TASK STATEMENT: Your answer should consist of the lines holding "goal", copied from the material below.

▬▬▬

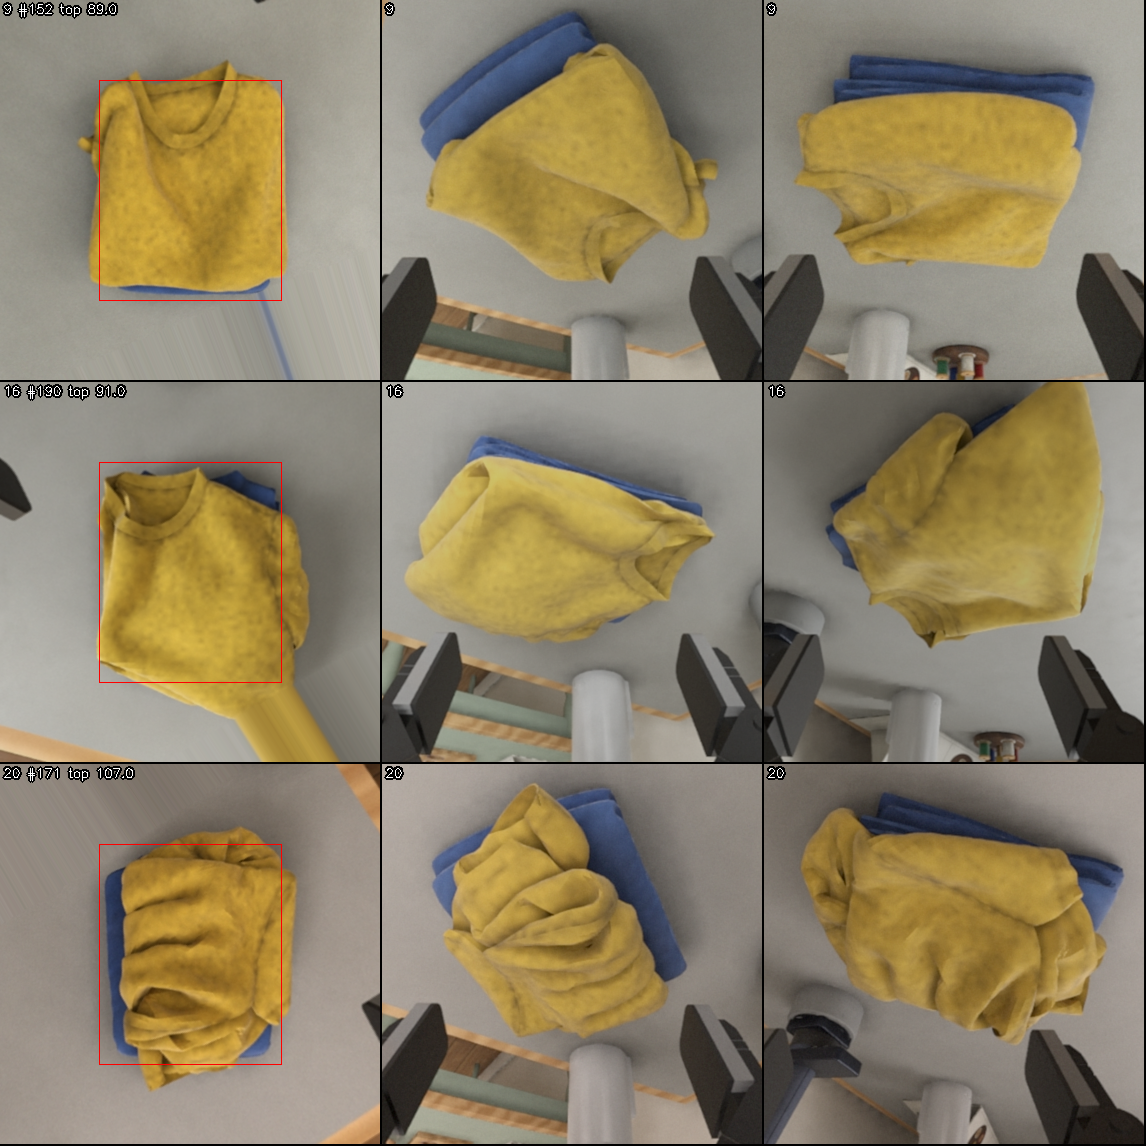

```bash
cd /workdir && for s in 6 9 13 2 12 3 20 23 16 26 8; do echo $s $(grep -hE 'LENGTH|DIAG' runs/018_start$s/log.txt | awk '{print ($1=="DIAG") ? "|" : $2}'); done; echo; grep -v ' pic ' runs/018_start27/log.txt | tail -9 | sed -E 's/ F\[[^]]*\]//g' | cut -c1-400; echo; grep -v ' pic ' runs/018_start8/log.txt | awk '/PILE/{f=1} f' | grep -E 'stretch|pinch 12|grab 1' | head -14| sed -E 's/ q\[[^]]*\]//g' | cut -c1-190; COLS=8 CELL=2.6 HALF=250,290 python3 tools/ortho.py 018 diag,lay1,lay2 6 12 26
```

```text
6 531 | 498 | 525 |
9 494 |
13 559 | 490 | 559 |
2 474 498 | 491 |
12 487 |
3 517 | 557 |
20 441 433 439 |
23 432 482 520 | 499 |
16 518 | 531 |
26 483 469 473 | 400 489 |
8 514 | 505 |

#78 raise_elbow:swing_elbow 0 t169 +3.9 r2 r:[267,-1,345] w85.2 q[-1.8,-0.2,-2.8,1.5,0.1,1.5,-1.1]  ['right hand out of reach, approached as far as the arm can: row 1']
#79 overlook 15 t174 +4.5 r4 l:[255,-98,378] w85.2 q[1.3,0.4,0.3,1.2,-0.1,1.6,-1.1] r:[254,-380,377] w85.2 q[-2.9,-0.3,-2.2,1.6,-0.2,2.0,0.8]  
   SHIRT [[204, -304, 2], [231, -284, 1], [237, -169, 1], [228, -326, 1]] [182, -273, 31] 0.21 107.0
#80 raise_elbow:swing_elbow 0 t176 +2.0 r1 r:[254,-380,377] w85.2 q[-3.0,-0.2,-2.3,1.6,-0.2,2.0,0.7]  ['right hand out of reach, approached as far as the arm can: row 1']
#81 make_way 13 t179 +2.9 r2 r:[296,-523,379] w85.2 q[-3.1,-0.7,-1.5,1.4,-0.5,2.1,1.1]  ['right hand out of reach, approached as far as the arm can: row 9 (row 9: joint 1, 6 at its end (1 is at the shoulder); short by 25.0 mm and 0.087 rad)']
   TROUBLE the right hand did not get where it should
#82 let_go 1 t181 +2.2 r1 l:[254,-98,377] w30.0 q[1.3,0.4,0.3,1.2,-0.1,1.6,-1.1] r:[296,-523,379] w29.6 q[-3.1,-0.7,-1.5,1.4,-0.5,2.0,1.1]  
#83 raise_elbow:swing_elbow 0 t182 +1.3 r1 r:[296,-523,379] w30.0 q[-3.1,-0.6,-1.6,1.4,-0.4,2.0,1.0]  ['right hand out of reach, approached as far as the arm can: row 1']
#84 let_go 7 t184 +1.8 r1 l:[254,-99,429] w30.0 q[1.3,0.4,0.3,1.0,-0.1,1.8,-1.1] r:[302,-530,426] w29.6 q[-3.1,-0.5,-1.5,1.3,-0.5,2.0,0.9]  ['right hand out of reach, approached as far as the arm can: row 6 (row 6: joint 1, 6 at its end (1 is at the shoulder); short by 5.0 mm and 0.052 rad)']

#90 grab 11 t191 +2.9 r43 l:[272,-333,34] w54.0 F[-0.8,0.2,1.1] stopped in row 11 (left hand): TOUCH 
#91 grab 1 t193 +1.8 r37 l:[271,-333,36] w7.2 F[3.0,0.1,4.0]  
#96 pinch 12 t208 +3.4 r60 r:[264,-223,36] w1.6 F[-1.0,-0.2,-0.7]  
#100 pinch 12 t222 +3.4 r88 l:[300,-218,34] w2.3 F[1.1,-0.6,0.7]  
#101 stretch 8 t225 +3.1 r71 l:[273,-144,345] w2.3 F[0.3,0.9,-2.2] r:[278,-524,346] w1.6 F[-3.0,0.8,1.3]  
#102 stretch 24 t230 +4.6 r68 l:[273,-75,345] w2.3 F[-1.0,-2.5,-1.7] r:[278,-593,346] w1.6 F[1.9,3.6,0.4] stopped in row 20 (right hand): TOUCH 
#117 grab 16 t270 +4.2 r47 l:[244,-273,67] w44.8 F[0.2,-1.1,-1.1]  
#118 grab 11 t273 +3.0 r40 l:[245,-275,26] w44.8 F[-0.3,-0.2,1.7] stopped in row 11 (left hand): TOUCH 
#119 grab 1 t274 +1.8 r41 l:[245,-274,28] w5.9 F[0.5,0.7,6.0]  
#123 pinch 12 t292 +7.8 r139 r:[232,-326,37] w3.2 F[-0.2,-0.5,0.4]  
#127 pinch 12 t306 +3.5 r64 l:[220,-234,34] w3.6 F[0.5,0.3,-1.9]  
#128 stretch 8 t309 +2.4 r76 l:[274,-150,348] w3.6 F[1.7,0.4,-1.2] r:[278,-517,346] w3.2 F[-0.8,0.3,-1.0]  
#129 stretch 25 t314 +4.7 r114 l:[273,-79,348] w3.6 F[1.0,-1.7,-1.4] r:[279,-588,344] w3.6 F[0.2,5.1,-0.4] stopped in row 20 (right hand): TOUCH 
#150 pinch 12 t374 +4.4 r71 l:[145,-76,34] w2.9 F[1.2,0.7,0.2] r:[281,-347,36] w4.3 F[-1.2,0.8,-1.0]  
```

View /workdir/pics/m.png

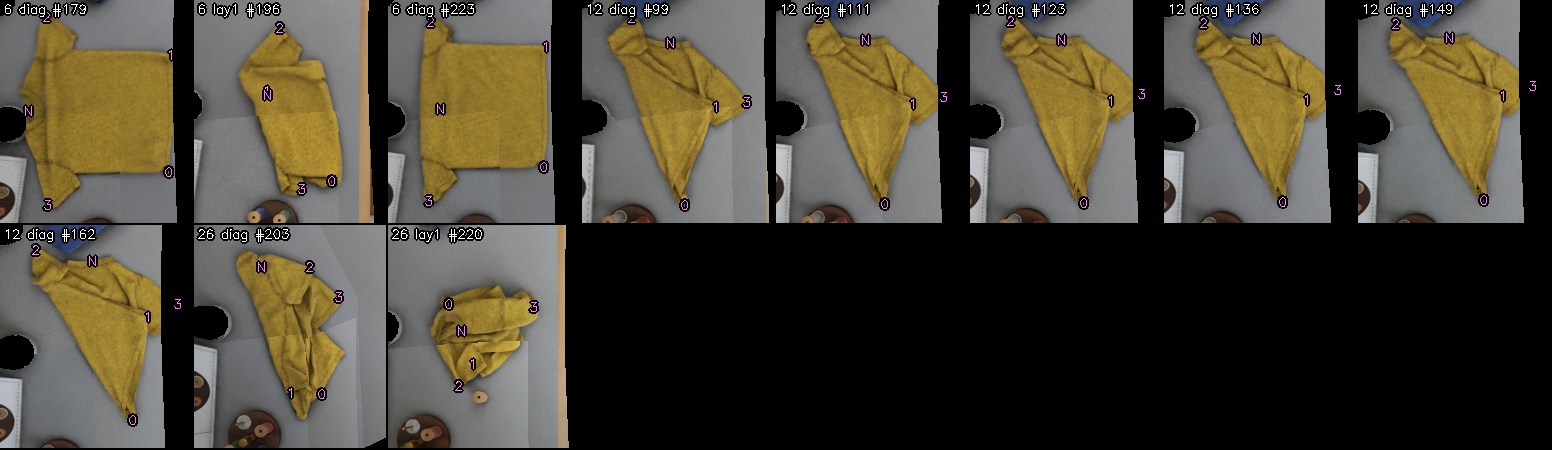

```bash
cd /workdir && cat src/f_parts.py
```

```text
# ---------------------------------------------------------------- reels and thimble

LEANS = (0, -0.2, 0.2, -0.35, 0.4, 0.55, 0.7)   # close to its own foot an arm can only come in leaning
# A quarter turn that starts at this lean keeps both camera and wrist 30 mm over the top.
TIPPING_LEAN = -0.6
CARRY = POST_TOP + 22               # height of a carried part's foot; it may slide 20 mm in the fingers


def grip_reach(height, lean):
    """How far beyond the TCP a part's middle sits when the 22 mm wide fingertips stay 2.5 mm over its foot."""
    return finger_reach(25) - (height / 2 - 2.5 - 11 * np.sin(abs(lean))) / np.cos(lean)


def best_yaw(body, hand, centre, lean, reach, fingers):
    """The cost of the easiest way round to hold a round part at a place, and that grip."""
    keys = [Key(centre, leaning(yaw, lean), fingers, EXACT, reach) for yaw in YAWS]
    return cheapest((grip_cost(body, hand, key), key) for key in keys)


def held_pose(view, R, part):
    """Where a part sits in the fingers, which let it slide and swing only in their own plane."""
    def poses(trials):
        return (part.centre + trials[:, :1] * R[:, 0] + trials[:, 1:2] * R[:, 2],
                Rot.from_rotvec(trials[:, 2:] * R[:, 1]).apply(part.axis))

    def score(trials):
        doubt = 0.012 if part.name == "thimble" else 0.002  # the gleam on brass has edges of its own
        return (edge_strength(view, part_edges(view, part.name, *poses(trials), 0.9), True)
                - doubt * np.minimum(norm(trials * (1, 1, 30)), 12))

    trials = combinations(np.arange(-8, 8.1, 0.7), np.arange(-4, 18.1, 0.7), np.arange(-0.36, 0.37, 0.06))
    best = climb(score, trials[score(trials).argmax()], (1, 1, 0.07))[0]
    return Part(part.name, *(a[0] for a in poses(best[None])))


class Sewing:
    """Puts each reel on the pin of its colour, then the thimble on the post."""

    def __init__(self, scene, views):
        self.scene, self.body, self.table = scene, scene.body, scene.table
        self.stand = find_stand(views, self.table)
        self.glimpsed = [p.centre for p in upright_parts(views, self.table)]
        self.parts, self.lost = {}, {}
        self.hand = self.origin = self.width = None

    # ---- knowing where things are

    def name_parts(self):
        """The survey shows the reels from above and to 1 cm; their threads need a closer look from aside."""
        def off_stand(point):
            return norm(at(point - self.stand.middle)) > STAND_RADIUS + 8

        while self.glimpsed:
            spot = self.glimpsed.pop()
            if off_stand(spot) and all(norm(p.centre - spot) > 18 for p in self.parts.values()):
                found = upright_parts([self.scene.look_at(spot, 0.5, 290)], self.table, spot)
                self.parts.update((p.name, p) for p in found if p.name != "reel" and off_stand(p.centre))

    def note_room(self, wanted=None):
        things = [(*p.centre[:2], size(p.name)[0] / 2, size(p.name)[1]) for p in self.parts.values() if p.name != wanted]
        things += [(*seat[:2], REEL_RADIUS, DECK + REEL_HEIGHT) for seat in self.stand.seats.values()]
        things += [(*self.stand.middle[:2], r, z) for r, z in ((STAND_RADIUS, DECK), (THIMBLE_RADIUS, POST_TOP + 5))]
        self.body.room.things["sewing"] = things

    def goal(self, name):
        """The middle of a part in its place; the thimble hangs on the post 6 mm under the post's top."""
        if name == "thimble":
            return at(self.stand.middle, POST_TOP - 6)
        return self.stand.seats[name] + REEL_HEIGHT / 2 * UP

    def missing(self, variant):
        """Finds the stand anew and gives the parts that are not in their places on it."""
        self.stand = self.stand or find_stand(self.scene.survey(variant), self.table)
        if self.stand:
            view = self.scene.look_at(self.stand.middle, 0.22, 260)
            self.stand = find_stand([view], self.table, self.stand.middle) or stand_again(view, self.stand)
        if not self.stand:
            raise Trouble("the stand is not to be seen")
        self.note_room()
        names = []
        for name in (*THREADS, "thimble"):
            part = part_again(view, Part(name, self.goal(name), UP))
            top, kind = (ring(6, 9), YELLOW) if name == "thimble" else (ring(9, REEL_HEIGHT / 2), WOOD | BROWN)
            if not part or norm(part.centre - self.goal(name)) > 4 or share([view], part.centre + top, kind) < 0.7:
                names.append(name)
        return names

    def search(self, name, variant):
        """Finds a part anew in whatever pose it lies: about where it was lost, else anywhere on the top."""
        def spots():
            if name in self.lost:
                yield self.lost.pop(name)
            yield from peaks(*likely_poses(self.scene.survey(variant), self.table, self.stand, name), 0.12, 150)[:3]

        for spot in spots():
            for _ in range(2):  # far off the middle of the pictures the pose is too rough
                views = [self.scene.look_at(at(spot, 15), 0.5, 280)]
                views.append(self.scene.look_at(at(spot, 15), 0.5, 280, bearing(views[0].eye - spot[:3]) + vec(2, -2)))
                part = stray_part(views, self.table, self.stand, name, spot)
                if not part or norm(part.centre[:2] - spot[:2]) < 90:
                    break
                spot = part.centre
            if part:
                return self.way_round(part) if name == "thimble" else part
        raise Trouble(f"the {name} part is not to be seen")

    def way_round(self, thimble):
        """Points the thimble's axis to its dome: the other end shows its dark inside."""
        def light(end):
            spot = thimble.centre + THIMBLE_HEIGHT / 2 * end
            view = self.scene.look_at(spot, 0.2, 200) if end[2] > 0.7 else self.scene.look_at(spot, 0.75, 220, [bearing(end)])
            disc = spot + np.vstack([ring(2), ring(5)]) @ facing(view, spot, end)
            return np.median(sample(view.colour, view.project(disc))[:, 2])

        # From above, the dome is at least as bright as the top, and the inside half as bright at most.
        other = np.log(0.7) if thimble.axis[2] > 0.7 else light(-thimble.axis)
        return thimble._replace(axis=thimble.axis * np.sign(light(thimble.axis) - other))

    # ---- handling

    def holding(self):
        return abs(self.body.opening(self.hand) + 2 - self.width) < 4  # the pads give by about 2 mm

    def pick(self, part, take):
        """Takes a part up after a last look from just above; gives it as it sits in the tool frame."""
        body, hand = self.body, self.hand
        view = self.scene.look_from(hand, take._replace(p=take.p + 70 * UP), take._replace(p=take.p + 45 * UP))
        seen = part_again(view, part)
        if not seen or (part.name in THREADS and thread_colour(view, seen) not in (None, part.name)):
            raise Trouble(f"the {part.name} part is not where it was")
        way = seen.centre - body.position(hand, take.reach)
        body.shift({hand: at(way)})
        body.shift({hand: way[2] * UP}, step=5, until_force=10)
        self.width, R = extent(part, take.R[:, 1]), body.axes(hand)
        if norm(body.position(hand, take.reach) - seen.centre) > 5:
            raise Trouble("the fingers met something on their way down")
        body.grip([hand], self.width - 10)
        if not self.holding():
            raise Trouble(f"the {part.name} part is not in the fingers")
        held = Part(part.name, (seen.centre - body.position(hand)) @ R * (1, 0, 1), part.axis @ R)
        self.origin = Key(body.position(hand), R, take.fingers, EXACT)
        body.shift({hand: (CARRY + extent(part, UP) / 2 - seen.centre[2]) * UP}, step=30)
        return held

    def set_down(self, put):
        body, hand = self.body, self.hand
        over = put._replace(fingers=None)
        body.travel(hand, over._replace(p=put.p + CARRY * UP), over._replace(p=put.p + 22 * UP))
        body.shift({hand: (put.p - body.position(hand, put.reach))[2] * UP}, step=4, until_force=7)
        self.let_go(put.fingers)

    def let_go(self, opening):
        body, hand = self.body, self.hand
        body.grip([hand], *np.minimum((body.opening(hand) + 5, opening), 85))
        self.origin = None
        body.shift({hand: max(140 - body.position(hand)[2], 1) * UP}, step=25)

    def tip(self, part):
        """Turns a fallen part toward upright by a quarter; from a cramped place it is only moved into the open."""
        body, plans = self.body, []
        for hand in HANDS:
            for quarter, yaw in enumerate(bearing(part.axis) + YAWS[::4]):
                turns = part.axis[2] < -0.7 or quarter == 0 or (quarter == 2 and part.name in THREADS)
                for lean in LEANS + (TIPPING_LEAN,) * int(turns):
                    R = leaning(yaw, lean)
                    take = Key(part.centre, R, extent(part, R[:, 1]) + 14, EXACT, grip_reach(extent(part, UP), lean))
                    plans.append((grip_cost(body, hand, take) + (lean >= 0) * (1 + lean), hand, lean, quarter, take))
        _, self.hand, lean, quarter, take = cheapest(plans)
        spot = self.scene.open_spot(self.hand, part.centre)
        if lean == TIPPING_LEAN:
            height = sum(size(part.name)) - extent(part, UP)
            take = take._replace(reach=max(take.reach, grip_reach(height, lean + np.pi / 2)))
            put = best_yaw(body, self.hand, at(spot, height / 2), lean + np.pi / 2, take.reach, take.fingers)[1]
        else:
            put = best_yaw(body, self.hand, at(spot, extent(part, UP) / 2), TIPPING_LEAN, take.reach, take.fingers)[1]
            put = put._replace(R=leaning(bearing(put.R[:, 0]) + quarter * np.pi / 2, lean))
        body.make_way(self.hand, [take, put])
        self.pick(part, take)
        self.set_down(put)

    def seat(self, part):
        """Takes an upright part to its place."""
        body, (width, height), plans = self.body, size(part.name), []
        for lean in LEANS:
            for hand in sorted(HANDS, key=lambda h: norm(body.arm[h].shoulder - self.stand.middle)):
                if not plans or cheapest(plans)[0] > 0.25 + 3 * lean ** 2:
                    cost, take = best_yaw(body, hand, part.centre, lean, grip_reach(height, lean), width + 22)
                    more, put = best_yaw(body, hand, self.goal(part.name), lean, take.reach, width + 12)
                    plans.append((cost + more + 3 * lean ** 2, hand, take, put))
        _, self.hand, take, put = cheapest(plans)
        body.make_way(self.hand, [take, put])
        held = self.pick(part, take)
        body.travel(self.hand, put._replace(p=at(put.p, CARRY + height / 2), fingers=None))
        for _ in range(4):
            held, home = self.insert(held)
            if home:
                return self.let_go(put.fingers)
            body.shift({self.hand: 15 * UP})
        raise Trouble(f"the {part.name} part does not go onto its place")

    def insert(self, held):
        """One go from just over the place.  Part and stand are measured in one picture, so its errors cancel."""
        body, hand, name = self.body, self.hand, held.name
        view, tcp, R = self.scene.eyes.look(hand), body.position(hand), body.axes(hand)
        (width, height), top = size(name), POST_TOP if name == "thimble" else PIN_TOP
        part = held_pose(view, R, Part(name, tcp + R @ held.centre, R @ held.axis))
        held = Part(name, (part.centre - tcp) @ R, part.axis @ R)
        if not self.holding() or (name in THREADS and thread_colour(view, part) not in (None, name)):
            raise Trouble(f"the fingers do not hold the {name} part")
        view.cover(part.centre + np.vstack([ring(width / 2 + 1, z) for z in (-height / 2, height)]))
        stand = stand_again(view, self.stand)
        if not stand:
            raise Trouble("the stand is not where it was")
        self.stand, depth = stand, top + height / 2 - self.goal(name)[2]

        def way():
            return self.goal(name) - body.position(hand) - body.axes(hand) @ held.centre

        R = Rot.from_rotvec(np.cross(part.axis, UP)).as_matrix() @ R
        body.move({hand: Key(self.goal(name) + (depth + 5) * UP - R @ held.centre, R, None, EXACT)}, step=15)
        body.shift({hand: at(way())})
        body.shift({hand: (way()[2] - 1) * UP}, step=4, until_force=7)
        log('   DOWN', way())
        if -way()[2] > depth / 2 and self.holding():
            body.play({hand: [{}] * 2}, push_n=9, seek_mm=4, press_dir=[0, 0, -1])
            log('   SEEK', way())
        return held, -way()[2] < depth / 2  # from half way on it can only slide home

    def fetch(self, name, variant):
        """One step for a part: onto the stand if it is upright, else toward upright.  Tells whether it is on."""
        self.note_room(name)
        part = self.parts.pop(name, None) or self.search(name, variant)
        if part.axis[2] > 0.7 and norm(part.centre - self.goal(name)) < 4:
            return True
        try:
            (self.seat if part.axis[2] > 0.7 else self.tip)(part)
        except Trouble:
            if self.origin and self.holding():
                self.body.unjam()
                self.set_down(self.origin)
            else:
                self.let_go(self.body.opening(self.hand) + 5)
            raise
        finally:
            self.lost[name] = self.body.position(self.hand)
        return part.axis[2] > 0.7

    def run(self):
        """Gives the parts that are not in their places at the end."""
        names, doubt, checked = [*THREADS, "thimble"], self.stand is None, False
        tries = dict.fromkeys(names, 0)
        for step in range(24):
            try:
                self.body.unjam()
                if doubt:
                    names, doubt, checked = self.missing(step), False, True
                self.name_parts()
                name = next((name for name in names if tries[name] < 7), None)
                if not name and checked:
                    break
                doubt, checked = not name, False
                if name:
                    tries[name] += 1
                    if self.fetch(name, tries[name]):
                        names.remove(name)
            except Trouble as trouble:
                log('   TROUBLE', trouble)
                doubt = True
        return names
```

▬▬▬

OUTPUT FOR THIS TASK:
    def goal(self, name):
            part = part_again(view, Part(name, self.goal(name), UP))
            if not part or norm(part.centre - self.goal(name)) > 4 or share([view], part.centre + top, kind) < 0.7:
                    more, put = best_yaw(body, hand, self.goal(part.name), lean, take.reach, width + 12)
        self.stand, depth = stand, top + height / 2 - self.goal(name)[2]
            return self.goal(name) - body.position(hand) - body.axes(hand) @ held.centre
        body.move({hand: Key(self.goal(name) + (depth + 5) * UP - R @ held.centre, R, None, EXACT)}, step=15)
        if part.axis[2] > 0.7 and norm(part.centre - self.goal(name)) < 4:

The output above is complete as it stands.